すみません。投稿遅れました。ま、俺の作品誰も見てないけど(自虐)

外の景色はせわしなく変わっている。さっきまで近くにあった大きなビルやタワーはもう米粒ほどの大きさに見える程に。


電車に乗っても俺と麗奈れいなは一緒だった。そりゃ降りる駅が一緒なら当然同じ電車に乗るのだが、誰かと一緒に家に帰るなどそれこそ何年も記憶にない。確かに俺は騒がしいよりは静かな方が好きだが、それでも好きな静かさと嫌いな静かさと言うものがあるわけで、今はまさにその嫌いな静かさなのだ。何か喋らなきゃ行けないような気もするし、かと言って会話を始めても長く続く気がしない。なので俺は無言を貫くことにした。そうと決めてしまえば心も少しは楽になるもので、スマホを片手に最近のニュースやらを調べようとした。


「ちょっと咲斗、この私といるのにスマホを触るなんて頭おかしいんじゃないかしら?馬鹿なの?死ぬの?」


麗奈は言うと俺のスマホを取り上げた。何も話さないならスマホぐらい良いじゃねーかよ。とは言わなかったものの麗奈にそう言われると少しムカッとする。


「悪かったよ、でも他にやることも無いだろ?」


そう言いながら麗奈からスマホを取り返した。


「本当に馬鹿ね、この私を間近で見れるのよ?それ以外に何か必要?」


こいつ、本気で言っているのだろうか?この俺でもさすがにそれは引くぞ?


「はいはい、それは申し訳ございませんでしたー。」


適当に返事をしもう一度スマホの電源を入れ直す。


「分かればいいのよ。って!言ったそばからスマホ触らないでもらえるかしら!」


おー、ナイス!ツッコミ!麗奈にもこんな一面があるとは少し驚いた。学校では大人っぽく振舞ってるのかな?そんなことを思いながらスマホをカバンにしまう。さすがに何度も言われちゃスマホをイジる気も失せる。すると会話が途切れまた直ぐに沈黙が訪れた。やっぱり気まずい。


「よし!分かった!麗奈、何か趣味とかないか?」

「いきなり何よ?」

「いいからいいから」


麗奈は目を細めて俺を見てくる。別に他意たいはない。ただ今日の学校での件もあるので少しは周りの人と仲良くなってもらわないと何が起こるか分からない。まーその、何?顔見知りがイジメられるのも夢見が悪いからさ、いや俺はツンデレか!おー、麗奈に負けないツッコミだったぜ!

だが何故か俺はこの時、本気で麗奈だけはイジメられないようにしたい。という思いが心のどこかにあった。

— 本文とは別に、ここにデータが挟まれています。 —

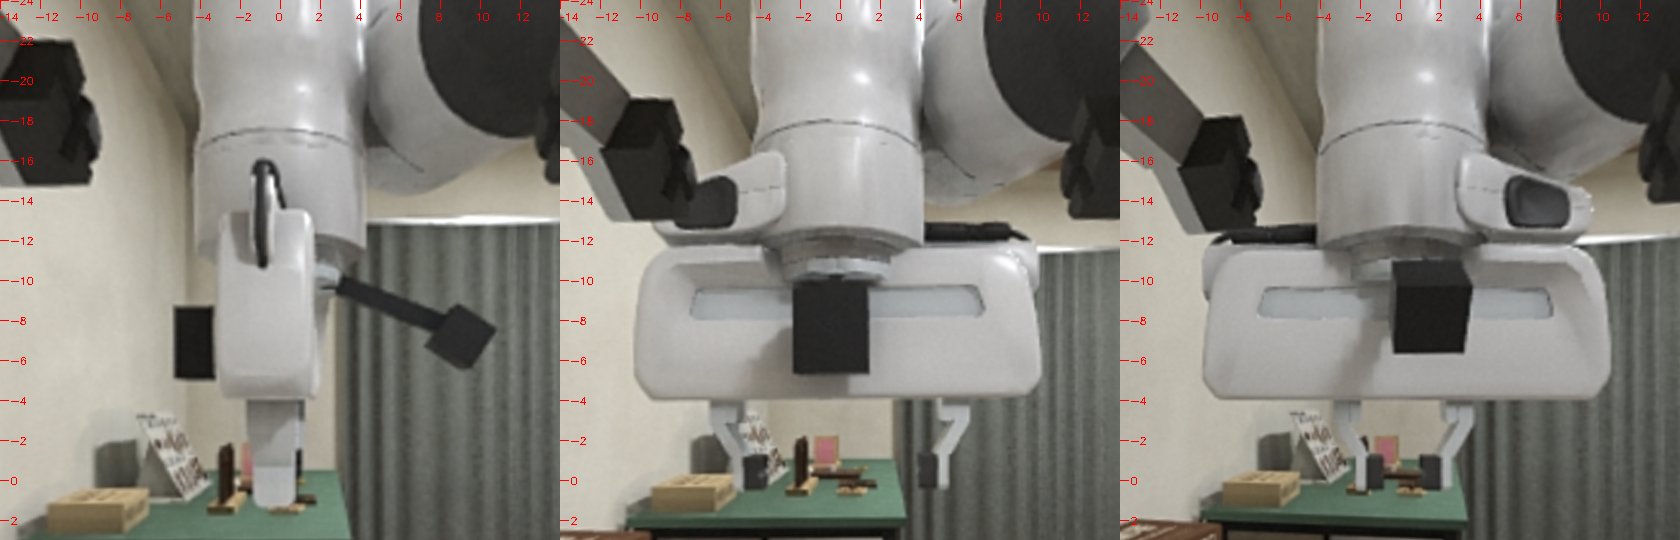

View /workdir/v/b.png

「そうね少し言いづらいのだけれど、やっぱり他人の不幸を見ることかしら?」


まじか、こいつ、それは普通に引くぞ、てか少し言いづらいってレベルじゃねーだろ。俺はしばらく固まっていた。


「咲斗?」


麗奈が俺に呼びかける。


「咲斗?...さーくーとー?」

「あっ、あー悪い、それでなんの話だっけ?麗奈の性格が悪いって話だっけ?」


麗奈の呼びかけに俺はちゃんと答えられなかった。少し脳にダメージがあったようだ。あー俺のさっきの気遣いは何だったのだろうか。こいつはイジメられる側じゃなくて完全にイジメる側だわ。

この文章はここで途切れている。